The incident happened when they reached the precipice overlooking the sea. Below stood a number of large sharp rocks about eighty feet down, looking savage and hungry as the gentle waves moved between them. Melanie was extremely angry at having to wear the white plastic dress. First of all, the sun was fairly harsh and the material was starting to make her perspire. Secondly, the dress was far too long and the black belt was short, biting tightly into her waist. They had only just got to the top of the cliff when the subject of the dress became yet another fierce argument between them. They savaged each other, almost spat in each other’s faces, shouted at the top of their voices, and, in the end, Polanski lost his temper, threw his arms in the air, and stalked off along the ridge in a fury. What did the woman want from him? He always bought her the loveliest of presents! New dresses, new shoes, new curtains, different objects for the house, but she never appreciated anything! Nothing at all! How could someone be so ungrateful when their loved one tried to please them by bringing them such lovely things? It was beyond anything he could understand. He felt like pushing her over the cliff and be done with her but he knew that despite all his faults it was beyond him to do so. He was still in love with the woman despite their differences. In due course, his anger subsided and he turned to face his wife from the distance but, to his astonishment, she wasn’t there. At the spot at which she had been standing there was a tree of the same height. He blinked twice to make certain that his eyes weren’t deceiving him and shook his head violently as if he were in a dream trying to wake up. However, one thing was definite; his wife wasn’t there. In her place there stood a green conifer. How could that have happened? He tried to recollect the previous situation in his mind. Was the tree there before? If it was, he hadn’t noticed it.

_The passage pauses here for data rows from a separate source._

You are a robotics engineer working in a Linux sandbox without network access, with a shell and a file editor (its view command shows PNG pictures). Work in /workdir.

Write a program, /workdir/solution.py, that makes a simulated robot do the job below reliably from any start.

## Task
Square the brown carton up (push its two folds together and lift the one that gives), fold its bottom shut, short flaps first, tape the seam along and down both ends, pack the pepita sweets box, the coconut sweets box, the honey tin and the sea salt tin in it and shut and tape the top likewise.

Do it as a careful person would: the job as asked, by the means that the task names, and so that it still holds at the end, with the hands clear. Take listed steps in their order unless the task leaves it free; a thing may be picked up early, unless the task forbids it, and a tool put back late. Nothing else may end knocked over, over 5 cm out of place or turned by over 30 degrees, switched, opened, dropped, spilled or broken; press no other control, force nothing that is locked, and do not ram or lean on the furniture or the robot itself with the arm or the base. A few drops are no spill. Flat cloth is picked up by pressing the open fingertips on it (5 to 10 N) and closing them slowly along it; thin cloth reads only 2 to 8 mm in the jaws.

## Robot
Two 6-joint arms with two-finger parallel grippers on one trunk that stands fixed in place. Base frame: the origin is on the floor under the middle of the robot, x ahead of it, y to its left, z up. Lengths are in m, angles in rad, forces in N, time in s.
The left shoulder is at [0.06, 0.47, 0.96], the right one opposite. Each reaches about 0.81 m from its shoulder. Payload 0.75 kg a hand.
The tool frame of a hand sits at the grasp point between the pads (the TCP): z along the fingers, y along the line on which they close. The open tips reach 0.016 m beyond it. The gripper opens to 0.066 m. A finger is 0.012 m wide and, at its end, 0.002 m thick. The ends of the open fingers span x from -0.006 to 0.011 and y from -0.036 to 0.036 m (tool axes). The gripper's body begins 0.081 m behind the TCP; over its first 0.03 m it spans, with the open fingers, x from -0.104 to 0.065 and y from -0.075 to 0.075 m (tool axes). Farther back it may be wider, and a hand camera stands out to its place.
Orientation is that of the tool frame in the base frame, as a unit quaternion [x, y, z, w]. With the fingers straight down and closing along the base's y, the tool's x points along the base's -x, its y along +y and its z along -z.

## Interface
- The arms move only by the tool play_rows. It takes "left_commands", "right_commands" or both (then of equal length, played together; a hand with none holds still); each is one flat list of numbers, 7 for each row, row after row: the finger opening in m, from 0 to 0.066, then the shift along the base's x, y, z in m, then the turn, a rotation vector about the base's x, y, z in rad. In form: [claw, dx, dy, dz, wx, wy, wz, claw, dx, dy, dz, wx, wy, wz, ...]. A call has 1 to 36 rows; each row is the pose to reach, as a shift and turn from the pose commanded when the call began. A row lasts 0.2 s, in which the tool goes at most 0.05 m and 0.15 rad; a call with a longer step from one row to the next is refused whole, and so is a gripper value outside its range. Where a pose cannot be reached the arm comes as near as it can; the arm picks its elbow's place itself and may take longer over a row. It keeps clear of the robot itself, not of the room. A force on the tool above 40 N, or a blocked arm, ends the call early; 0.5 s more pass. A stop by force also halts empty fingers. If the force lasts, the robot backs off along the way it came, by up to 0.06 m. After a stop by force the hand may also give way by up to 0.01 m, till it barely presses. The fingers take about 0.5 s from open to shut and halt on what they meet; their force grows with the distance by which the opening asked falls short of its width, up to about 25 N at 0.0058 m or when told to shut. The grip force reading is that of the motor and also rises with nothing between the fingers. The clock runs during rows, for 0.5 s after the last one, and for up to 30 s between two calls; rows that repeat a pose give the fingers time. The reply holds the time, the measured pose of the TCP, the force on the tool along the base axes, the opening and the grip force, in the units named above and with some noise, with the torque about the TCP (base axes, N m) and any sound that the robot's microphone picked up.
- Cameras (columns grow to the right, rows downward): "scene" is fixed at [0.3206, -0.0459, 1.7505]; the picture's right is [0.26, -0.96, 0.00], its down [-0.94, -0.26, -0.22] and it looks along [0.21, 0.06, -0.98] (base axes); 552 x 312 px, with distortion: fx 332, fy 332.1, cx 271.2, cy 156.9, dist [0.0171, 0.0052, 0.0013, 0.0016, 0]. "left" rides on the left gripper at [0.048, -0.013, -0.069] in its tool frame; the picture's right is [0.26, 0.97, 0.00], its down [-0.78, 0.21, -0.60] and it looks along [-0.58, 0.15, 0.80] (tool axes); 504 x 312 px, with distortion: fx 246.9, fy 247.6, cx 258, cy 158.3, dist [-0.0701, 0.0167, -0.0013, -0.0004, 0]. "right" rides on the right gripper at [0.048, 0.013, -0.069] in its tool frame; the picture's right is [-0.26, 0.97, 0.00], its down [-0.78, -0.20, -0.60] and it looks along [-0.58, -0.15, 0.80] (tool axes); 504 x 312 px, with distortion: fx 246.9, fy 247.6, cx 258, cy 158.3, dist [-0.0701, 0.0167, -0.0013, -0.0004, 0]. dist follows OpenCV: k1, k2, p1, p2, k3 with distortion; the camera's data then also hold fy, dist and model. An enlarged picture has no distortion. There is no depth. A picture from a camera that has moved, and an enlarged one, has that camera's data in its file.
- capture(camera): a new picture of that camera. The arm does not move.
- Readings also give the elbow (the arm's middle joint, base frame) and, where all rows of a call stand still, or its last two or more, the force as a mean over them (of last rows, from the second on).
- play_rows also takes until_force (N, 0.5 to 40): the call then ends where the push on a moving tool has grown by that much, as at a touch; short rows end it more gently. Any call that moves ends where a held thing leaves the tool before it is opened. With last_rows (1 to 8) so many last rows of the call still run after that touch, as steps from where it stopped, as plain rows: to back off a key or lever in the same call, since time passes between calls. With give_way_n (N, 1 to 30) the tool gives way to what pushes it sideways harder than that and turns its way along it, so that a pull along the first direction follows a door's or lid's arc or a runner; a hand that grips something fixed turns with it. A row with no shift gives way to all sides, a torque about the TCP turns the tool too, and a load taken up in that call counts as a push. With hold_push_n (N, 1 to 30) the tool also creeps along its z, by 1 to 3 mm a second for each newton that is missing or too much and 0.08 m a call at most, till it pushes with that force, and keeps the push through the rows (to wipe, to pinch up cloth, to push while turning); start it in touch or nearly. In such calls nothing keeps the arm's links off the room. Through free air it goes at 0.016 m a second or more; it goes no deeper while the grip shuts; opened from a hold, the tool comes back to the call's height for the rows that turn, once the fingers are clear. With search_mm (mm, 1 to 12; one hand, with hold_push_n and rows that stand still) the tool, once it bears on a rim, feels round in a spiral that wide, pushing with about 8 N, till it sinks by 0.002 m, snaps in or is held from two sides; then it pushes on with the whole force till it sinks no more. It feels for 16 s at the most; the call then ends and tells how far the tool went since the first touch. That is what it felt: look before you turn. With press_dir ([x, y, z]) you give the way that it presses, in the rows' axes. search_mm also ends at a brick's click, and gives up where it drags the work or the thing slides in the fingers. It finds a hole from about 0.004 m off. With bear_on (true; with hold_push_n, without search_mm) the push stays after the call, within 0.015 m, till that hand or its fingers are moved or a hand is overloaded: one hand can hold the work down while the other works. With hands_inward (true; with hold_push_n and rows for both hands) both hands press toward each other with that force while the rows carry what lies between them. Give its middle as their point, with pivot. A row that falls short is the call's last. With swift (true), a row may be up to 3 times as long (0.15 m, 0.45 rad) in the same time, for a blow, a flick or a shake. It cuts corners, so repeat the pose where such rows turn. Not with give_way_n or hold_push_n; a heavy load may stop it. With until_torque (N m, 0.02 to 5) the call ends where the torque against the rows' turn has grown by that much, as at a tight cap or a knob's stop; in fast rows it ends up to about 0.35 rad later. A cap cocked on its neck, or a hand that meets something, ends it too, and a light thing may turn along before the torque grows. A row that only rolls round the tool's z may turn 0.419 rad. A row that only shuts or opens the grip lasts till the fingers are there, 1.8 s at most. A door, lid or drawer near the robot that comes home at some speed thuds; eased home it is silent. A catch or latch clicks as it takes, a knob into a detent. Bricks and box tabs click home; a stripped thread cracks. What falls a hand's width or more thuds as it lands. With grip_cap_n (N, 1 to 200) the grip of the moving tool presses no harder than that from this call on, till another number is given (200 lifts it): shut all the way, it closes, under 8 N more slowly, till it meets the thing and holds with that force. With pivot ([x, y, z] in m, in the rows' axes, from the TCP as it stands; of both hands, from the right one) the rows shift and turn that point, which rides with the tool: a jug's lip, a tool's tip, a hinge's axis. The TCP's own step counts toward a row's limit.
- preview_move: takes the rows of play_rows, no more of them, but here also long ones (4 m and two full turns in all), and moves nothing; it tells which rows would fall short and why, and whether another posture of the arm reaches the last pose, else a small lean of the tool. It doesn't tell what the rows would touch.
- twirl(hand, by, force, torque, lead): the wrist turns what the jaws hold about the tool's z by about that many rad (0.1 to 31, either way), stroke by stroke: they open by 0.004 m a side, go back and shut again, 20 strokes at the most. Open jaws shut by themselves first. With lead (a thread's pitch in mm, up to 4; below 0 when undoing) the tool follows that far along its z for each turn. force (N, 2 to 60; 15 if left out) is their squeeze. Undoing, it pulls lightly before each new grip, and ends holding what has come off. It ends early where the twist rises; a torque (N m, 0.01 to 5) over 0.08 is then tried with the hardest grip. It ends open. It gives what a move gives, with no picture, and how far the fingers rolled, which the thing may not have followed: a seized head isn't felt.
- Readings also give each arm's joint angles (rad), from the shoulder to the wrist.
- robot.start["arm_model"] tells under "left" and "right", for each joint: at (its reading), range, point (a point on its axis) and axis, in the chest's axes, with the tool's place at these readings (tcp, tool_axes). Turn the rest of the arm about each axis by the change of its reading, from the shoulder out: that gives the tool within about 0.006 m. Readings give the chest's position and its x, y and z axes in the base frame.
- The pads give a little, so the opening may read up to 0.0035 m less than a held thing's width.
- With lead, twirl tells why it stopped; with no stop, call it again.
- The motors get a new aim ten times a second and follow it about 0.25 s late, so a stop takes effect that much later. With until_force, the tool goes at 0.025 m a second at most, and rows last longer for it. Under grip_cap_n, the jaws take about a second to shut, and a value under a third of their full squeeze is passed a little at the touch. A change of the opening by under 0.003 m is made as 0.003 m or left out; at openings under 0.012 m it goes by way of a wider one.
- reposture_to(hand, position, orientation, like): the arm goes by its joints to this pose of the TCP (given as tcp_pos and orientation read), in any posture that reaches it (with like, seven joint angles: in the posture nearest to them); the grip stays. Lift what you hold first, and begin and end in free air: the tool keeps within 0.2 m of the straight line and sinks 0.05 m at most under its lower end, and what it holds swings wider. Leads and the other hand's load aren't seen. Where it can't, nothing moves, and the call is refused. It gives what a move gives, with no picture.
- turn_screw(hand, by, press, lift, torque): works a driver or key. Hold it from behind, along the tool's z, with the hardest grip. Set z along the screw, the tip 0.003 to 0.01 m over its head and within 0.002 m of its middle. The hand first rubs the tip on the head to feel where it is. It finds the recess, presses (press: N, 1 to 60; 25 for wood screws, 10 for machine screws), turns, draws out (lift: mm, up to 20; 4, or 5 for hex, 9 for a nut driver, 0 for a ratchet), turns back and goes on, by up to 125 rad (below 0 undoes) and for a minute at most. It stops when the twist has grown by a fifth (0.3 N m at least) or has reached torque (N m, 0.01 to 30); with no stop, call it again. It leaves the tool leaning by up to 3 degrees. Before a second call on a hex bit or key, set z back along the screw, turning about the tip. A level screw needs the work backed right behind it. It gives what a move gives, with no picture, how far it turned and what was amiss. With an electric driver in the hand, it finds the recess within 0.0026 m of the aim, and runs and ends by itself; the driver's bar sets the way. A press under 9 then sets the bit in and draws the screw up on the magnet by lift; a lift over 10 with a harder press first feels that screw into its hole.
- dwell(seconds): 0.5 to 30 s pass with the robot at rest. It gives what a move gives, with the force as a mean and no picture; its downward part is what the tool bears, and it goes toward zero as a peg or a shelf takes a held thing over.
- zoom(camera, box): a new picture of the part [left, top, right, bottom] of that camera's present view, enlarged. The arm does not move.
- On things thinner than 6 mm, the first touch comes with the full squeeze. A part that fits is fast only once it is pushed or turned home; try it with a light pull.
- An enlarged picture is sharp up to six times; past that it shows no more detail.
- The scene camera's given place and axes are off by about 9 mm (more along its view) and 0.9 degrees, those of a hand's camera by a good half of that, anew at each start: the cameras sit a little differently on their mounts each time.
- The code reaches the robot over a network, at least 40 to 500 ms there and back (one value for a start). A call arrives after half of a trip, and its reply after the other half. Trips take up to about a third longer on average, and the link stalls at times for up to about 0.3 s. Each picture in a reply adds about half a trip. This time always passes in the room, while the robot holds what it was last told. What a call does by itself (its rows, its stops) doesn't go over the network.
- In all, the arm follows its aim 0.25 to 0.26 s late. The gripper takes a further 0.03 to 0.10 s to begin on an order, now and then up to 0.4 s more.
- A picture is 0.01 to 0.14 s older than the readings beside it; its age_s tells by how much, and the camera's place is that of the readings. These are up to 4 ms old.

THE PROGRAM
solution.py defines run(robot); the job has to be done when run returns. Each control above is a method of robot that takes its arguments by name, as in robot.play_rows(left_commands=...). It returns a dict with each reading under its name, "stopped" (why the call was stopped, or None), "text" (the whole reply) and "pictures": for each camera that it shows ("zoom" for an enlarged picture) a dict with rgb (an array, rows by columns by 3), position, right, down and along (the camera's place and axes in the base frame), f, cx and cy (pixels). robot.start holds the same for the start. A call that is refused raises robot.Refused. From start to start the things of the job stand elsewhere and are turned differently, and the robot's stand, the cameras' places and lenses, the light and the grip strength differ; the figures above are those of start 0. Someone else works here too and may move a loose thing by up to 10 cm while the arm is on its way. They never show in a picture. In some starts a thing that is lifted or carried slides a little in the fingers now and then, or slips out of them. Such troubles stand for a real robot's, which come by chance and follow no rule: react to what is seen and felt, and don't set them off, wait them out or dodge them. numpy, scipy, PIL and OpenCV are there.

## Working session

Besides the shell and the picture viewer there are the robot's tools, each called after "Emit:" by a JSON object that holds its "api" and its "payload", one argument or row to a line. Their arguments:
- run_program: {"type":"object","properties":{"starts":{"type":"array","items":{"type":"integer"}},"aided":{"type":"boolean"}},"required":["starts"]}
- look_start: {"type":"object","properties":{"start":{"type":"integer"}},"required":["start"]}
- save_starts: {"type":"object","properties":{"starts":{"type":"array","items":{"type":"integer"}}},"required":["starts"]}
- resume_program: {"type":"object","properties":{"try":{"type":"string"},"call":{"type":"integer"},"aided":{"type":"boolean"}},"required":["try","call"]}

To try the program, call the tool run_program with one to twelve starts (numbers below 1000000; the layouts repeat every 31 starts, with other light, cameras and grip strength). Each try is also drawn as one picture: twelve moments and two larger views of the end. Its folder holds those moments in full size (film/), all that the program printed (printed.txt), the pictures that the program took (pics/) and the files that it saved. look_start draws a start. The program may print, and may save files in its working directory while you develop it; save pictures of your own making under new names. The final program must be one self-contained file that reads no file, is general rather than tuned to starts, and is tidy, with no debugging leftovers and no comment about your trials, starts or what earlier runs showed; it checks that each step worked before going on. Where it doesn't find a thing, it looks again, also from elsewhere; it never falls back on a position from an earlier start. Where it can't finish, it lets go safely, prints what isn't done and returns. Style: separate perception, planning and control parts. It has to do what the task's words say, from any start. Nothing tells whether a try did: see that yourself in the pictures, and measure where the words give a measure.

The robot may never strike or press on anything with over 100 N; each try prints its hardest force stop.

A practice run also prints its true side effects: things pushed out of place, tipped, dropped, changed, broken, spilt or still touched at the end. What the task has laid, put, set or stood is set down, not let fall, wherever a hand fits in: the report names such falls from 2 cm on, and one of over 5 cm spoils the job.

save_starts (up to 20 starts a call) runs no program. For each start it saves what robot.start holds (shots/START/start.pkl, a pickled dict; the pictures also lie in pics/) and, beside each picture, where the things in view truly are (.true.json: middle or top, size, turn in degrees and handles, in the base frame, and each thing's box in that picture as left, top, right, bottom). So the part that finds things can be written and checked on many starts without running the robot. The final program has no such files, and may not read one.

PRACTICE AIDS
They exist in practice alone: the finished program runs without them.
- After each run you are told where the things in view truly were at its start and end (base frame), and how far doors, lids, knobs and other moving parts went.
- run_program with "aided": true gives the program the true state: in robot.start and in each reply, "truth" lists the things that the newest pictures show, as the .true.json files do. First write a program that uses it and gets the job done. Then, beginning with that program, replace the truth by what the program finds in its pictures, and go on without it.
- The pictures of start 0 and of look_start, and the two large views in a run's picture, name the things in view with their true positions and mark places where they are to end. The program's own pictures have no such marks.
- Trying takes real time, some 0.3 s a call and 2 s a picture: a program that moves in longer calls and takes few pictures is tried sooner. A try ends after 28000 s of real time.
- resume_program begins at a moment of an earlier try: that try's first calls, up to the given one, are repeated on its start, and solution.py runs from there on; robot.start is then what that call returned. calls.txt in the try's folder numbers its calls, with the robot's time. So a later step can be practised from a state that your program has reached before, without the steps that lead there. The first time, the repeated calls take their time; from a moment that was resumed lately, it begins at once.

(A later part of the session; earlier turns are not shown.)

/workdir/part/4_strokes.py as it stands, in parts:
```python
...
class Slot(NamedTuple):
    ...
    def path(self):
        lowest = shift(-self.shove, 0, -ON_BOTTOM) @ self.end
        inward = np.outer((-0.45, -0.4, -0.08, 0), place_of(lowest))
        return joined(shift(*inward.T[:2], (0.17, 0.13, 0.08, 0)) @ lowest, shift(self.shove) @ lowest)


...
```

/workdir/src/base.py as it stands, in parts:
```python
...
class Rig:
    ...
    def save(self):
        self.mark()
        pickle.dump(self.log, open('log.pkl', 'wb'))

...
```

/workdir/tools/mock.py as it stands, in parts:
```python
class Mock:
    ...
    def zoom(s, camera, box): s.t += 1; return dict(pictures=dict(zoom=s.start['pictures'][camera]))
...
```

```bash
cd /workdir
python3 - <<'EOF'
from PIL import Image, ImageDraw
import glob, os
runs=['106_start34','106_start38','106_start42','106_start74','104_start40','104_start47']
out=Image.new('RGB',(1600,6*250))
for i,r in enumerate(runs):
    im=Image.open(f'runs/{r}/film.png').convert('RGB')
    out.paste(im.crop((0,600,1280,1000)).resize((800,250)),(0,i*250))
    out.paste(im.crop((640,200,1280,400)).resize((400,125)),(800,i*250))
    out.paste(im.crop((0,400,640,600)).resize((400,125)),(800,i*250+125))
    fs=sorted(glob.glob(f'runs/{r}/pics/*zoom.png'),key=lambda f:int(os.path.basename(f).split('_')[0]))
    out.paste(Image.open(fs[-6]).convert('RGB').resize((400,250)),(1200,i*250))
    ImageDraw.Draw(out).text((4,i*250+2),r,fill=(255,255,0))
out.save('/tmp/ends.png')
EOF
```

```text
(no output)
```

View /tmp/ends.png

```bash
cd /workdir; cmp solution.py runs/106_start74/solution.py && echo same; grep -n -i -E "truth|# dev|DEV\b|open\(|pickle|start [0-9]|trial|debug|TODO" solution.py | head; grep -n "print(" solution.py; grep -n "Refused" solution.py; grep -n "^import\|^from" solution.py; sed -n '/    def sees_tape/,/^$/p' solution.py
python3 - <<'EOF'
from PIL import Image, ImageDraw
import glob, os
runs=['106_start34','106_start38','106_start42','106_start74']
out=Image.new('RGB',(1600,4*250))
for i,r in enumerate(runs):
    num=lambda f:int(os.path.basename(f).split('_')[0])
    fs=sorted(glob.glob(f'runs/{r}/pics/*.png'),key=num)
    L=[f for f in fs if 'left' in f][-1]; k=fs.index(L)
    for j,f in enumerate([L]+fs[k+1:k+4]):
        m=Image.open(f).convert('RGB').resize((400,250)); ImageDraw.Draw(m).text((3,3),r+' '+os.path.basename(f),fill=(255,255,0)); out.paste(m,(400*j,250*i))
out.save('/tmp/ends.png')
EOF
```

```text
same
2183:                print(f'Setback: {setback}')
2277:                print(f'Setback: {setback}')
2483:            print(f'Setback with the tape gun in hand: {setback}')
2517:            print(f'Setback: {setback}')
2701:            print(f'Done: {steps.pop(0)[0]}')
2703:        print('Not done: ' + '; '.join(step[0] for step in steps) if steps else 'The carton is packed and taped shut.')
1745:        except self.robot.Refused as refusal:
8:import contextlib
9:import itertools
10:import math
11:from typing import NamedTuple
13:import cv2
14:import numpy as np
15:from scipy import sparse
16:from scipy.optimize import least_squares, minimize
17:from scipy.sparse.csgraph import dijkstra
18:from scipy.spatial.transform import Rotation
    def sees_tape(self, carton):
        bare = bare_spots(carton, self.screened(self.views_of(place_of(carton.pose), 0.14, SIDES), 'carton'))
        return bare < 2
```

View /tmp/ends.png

He moved to the edge of the precipice and looked down at the vicious rocks below in case his wife had fallen over the edge. No, there was no sign of her having tripped and gone over the top. It seemed absolutely incredible but the fact was that she had been turned into a tree. He stood quite still for over a minute, his mind in a turmoil. How could such a thing have happened? It was impossible! He looked over the precipice again to make sure for a second time that his wife hadn’t fallen over but th
ere was no sign of her body below. After a while he turned his attention to the conifer. Melanie was five feet six inches tall. He estimated that the tree was exactly the same height. Not only that but, unlike most conifers, it assumed the shape of a human-being. Furthermore, he was positive that it hadn’t been there when he and his wife arrived at the top of the cliff. There was no doubt about it, she had been turned into a tree by some spirit or phenomena for reasons which he couldn’t explain. The problem now was to find a way to get her back but he realised that such a feat was way beyond his knowledge or ability. On the other hand, their relationship was so battered by their differences, it was opportune that she disappeared at this particular time to allow him to live his life alone... or at least until he found another woman who appreciated him. Nonetheless, questions would be asked at the hotel as well as the village back home when people discovered that she was missing. It was his duty to inform the police and the authorities of the incident although he was at a loss as to how he could put it to them. What was he to say? How could he tell them she had been turned into a tree by some unknown spirit or force? They would think him crazy. However, as far as he was concerned, that was the truth and he was forced to stick by the story. Almost certainly they would search the bottom of the cliff and find her body laying there somewhere. It had to be! If not, she was a growing conifer standing proudly at the top of the cliff!